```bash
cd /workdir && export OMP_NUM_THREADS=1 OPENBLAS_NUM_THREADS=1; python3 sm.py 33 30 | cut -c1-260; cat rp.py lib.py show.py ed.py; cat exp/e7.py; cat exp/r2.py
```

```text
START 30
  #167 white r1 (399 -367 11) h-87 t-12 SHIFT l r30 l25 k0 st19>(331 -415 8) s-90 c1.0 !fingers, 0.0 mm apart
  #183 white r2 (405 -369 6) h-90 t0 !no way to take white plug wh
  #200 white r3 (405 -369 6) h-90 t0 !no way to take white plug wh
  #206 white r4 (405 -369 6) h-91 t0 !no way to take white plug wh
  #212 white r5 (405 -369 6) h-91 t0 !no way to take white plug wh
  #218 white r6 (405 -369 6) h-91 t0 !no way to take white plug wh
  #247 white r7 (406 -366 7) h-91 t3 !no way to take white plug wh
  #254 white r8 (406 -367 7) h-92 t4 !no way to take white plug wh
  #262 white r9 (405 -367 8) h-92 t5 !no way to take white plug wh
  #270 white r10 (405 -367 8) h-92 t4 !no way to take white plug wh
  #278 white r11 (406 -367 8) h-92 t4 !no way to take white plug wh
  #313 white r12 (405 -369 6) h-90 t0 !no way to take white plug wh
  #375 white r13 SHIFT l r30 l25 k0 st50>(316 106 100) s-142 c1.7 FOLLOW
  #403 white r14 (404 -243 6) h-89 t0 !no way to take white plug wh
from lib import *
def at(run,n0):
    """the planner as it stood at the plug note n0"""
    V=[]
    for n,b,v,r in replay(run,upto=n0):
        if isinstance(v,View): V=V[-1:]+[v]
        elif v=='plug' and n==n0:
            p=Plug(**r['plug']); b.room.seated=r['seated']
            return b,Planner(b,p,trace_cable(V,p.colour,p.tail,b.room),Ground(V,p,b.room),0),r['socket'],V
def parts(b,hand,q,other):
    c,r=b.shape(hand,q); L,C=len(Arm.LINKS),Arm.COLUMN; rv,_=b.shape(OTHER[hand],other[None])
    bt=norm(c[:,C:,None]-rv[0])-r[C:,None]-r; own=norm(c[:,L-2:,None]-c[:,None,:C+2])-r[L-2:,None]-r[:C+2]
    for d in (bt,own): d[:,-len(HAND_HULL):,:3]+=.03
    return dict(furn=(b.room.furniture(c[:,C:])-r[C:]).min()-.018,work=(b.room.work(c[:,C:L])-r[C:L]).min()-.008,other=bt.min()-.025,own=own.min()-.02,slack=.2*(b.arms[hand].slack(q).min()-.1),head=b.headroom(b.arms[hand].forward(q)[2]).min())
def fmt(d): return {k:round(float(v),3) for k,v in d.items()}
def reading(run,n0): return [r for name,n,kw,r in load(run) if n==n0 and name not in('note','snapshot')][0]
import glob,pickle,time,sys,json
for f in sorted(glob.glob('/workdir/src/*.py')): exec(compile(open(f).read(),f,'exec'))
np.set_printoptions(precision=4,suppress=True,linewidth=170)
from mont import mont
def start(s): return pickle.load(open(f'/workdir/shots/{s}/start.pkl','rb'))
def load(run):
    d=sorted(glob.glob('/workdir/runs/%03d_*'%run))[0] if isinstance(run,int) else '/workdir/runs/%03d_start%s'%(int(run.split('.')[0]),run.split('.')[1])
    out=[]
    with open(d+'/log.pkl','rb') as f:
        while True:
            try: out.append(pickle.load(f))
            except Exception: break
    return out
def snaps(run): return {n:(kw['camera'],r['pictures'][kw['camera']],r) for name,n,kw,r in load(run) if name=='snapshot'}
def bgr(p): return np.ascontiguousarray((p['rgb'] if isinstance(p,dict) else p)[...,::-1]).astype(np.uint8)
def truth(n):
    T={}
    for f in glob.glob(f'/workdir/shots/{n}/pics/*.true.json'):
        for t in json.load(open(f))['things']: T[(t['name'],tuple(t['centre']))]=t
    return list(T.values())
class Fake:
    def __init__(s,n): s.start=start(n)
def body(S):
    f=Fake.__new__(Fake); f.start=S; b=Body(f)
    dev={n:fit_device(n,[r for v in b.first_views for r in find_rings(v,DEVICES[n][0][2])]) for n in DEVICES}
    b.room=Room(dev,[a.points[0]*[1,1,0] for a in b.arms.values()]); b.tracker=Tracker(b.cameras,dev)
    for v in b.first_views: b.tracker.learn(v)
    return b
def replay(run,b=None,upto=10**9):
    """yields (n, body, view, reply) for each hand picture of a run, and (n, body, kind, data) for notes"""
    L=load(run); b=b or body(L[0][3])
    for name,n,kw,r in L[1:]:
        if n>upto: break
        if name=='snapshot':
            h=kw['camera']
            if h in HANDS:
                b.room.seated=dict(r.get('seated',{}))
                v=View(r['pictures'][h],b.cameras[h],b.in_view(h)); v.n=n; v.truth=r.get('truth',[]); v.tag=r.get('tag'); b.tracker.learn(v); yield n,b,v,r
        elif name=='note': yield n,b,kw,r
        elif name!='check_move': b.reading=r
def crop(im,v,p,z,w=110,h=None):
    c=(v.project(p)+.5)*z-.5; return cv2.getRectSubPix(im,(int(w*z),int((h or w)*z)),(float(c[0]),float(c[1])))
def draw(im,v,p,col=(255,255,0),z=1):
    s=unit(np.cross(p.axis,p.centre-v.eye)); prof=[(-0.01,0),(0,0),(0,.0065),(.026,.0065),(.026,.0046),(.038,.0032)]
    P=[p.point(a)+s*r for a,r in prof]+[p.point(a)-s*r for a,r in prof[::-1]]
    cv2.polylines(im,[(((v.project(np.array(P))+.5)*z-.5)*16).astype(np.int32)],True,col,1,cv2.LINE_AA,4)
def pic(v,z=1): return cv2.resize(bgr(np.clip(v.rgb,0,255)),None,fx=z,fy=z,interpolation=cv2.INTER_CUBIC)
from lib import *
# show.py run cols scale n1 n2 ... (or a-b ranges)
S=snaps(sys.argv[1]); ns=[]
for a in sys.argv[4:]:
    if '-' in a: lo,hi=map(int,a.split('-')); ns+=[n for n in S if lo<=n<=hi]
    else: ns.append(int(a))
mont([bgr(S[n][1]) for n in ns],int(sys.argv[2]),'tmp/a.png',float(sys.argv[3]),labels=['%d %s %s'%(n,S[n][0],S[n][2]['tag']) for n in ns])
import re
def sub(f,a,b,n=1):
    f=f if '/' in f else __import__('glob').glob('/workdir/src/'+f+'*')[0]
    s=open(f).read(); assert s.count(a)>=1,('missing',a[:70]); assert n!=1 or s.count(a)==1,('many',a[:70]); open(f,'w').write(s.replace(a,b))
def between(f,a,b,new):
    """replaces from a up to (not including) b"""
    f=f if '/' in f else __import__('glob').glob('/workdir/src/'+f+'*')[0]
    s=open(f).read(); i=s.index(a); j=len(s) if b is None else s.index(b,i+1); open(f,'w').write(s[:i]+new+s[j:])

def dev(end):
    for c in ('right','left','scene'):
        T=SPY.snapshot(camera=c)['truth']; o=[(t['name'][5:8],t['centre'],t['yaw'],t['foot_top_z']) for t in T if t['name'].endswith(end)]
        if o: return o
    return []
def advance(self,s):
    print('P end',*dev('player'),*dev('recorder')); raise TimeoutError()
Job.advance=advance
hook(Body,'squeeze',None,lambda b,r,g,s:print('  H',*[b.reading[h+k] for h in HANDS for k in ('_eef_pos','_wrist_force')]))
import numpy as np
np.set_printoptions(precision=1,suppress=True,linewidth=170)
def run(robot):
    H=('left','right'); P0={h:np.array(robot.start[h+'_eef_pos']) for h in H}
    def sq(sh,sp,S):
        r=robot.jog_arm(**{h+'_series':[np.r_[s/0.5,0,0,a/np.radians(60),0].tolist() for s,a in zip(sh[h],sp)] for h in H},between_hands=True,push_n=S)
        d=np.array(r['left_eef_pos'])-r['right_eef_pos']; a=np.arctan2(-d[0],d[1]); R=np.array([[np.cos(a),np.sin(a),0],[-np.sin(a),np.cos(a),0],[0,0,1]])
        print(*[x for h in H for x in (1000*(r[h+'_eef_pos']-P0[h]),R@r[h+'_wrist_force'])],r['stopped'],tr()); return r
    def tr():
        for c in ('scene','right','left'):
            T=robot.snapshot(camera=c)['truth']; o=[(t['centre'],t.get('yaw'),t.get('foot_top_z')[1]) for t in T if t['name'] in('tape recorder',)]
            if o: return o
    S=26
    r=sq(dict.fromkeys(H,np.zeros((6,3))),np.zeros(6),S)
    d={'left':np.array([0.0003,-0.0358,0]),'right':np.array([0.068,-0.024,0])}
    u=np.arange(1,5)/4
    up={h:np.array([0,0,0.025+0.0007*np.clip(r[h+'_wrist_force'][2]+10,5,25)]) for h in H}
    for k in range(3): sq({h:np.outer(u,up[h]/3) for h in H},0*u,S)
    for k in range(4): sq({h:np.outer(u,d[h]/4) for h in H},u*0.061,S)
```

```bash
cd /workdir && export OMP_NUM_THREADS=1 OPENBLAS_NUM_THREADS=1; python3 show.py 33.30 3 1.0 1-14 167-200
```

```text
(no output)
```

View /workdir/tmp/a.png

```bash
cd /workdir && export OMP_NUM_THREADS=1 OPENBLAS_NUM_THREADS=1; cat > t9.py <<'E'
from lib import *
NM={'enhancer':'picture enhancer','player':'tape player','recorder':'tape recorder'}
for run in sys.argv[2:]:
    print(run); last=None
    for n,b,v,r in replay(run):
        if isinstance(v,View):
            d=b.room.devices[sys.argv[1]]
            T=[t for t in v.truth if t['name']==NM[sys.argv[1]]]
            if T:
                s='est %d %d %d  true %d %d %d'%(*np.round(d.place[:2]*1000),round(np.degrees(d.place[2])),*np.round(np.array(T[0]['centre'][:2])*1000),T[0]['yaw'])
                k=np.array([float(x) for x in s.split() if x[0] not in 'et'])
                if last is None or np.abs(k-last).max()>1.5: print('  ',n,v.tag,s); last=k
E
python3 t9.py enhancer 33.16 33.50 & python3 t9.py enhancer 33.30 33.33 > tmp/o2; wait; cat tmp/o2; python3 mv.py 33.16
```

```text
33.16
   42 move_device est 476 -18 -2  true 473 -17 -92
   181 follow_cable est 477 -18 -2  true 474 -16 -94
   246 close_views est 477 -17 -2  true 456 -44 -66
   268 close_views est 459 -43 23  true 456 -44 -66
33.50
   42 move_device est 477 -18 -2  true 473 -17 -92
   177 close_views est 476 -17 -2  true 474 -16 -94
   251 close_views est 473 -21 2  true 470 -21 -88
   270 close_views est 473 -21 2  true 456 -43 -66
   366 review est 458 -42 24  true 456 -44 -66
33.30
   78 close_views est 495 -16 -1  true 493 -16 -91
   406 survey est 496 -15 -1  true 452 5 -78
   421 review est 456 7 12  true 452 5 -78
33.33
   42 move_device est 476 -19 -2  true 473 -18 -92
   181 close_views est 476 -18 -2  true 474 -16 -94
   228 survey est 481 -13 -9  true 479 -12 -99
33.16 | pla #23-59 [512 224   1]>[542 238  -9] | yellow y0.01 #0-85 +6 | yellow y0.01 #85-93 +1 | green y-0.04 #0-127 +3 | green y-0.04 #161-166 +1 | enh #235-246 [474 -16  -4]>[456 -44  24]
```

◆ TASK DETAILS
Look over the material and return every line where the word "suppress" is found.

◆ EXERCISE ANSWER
np.set_printoptions(precision=4,suppress=True,linewidth=170)
np.set_printoptions(precision=1,suppress=True,linewidth=170)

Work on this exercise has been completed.